Speaking at the Bond Vigilantes Forum 2020, Woolnough said he currently sees more opportunities in investment grade bonds than high yield, in contrast to the views of his M&G colleague Richard Ryan, deputy manager of the group’s Charibond Charities Fixed Interest fund.
But where both managers agreed is that the argument is a lot more nuanced than this, with the best opportunities to be found where the two classes merge.
“To me, the segment of the marketplace that currently looks most attractive is actually that crossover world between very weak investment grade and reasonably high-quality high yield,” said Ryan.
“One set of investors is fearful of owning a bond which goes through investment grade to high yield and therefore we’re seeing quite extreme levels of valuation in that BBB- category.
“On the flip-side, the markets have abandoned all hope that we’re going to see ratings upgrades, positive earnings momentum, or any positivity coming out of that and so there’s a growing cohort of companies and issuers that are crossing those boundaries.”
And although Woolnough focuses more on investment grade debt, he likes to hunt towards the lower end of this market. In reality, he said there is little difference between the quality of credits in this area and the top end of the high yield market where Ryan prefers to operate.
“We’re actually just playing in the same field,” the manager explained. “That’s the most interesting area for all of us as bond investors, because that’s the area where people get panicked by a name.
“‘Oh, it’s no longer investment grade’. Well, maybe we never thought it was in the first place. Or maybe it is an index rule that makes people forced sellers. So that is an area where there’s huge potential for excess returns, which is why across all the fixed income floor we work with the analysts to try to identify those particular bonds that have that extra risk premium compared with the market.”

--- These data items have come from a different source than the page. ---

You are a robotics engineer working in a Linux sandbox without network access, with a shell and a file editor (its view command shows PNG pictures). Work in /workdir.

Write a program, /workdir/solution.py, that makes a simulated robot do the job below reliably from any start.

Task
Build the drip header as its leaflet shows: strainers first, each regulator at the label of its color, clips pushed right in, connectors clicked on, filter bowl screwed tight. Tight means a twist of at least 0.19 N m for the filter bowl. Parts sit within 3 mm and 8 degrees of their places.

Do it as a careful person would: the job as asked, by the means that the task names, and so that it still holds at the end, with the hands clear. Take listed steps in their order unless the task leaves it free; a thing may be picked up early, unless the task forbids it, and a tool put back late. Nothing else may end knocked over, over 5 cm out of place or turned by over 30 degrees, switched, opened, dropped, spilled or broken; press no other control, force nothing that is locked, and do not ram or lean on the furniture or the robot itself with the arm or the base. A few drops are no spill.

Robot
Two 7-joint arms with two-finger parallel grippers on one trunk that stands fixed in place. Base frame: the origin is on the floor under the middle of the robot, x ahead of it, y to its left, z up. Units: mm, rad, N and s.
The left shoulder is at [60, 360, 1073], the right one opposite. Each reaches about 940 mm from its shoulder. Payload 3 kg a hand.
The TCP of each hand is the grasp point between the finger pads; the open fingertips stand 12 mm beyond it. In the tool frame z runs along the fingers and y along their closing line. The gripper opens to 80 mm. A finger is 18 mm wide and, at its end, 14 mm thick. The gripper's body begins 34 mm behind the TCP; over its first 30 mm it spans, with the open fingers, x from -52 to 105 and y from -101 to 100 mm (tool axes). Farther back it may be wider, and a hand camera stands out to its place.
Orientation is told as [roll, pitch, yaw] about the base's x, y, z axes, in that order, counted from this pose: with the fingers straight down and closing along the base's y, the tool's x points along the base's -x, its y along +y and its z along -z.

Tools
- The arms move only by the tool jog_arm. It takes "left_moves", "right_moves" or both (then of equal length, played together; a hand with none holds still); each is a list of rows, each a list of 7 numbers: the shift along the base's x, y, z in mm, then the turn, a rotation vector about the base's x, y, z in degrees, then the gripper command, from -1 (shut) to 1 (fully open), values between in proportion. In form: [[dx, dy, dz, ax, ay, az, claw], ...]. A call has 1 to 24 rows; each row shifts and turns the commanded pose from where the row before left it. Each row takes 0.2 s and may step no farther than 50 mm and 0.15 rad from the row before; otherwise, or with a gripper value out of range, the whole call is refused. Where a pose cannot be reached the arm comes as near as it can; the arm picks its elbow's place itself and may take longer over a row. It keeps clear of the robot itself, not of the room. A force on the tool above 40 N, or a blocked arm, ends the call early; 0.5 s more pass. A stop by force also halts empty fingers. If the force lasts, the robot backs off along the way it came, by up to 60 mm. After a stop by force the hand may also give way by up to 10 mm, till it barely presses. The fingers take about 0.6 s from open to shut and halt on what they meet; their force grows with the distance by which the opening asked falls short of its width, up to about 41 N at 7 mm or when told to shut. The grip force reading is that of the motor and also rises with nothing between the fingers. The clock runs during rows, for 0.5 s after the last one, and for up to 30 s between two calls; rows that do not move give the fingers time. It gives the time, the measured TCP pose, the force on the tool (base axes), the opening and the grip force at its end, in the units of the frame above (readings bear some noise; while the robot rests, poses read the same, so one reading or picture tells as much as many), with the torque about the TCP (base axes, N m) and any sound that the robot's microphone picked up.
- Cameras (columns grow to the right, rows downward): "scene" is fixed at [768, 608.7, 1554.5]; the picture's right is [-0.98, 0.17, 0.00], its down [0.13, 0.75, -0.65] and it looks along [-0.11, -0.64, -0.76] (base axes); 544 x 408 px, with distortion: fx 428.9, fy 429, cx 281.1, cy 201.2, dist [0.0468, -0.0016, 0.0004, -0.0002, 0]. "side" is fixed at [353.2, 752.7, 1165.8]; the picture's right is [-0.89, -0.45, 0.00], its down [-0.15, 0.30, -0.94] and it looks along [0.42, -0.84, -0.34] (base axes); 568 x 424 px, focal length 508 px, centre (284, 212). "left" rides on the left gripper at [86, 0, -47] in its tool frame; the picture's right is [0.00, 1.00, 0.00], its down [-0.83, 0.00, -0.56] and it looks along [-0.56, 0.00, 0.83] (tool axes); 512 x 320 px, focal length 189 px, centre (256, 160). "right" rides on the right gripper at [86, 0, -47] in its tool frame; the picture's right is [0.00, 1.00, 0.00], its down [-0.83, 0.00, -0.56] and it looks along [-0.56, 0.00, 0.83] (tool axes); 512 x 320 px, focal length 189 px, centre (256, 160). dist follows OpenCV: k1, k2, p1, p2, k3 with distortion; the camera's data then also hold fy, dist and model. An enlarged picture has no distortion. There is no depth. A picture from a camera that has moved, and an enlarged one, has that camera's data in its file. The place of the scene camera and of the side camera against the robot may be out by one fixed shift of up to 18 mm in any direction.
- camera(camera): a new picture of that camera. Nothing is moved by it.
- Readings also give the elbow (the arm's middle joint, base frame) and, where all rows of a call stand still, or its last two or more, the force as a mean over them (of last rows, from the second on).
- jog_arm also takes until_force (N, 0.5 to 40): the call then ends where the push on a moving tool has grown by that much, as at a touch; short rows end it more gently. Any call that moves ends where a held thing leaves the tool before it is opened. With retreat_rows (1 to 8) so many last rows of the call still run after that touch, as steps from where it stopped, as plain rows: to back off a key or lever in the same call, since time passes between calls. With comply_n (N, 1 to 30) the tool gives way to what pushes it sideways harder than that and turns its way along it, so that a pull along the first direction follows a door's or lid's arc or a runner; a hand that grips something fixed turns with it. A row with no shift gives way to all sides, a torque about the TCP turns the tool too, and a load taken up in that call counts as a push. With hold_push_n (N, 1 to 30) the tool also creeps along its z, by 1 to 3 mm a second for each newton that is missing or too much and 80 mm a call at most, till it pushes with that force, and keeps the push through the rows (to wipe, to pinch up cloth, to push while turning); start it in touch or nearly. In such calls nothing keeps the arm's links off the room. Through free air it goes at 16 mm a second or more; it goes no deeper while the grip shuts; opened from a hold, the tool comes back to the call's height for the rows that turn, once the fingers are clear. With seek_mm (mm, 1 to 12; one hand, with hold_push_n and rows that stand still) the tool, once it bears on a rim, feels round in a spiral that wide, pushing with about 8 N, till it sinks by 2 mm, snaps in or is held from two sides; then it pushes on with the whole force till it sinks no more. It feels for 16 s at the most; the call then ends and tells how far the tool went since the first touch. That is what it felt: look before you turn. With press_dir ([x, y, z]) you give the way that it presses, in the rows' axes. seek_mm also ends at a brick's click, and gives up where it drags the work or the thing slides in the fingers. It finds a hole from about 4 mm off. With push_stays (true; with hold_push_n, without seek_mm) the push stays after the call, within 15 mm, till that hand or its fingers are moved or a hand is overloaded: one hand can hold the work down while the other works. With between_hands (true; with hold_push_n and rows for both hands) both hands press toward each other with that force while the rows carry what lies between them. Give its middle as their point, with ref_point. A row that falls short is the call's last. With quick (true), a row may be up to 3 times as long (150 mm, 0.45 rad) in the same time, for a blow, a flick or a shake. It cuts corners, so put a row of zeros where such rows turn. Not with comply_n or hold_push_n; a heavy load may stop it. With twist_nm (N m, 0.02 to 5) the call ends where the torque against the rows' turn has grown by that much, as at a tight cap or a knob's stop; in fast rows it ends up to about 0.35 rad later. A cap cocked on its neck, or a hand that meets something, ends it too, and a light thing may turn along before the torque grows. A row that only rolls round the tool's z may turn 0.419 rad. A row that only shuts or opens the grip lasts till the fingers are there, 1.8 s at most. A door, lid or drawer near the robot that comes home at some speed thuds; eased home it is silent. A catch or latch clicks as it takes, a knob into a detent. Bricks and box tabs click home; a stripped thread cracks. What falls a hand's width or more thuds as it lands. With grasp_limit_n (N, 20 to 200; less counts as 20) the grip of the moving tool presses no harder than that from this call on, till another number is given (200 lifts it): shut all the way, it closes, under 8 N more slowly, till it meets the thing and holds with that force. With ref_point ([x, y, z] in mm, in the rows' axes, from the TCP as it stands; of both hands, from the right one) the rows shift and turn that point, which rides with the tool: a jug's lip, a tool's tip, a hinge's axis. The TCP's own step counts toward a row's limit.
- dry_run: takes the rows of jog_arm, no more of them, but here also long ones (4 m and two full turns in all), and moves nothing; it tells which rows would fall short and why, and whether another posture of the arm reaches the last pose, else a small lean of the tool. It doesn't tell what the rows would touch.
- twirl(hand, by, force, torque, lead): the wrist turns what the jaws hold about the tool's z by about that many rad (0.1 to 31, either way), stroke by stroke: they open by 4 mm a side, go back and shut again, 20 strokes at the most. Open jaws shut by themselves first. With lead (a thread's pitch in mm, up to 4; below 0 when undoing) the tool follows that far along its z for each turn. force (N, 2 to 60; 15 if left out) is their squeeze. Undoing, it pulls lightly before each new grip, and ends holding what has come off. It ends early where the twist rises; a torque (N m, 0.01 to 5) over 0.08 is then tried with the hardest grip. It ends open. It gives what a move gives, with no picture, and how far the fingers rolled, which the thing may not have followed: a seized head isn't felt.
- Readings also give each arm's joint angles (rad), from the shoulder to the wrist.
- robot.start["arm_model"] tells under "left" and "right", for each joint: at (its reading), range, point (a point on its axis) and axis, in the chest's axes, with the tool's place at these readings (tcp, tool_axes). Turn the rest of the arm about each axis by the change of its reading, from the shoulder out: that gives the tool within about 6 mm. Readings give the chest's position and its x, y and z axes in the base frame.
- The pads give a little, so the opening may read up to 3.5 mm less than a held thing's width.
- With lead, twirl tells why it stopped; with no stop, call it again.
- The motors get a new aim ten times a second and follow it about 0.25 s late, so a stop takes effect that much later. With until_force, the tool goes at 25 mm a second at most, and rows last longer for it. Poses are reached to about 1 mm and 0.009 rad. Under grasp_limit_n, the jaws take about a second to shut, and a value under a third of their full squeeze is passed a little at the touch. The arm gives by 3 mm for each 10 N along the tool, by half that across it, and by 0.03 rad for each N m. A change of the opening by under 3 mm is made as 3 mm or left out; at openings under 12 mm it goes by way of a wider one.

Just as the managers profit from panic when a bond is re-rated from investment grade to high yield, they also aim to take advantage of indiscriminate sell-offs when markets crash and credit spreads spike.
Credit spreads

For example, Woolnough increased his exposure to high yield, long-dated investment grade and US inflation-linked bonds in the first and second quarters of this year as these areas fell out of favour.
Source: M&G
Yet while such a strategy requires a strong stomach, Ryan said it is not as risky as it sounds if you take a selective approach.
“The current crisis really exposed an interesting set of valuations within the marketplace,” he said.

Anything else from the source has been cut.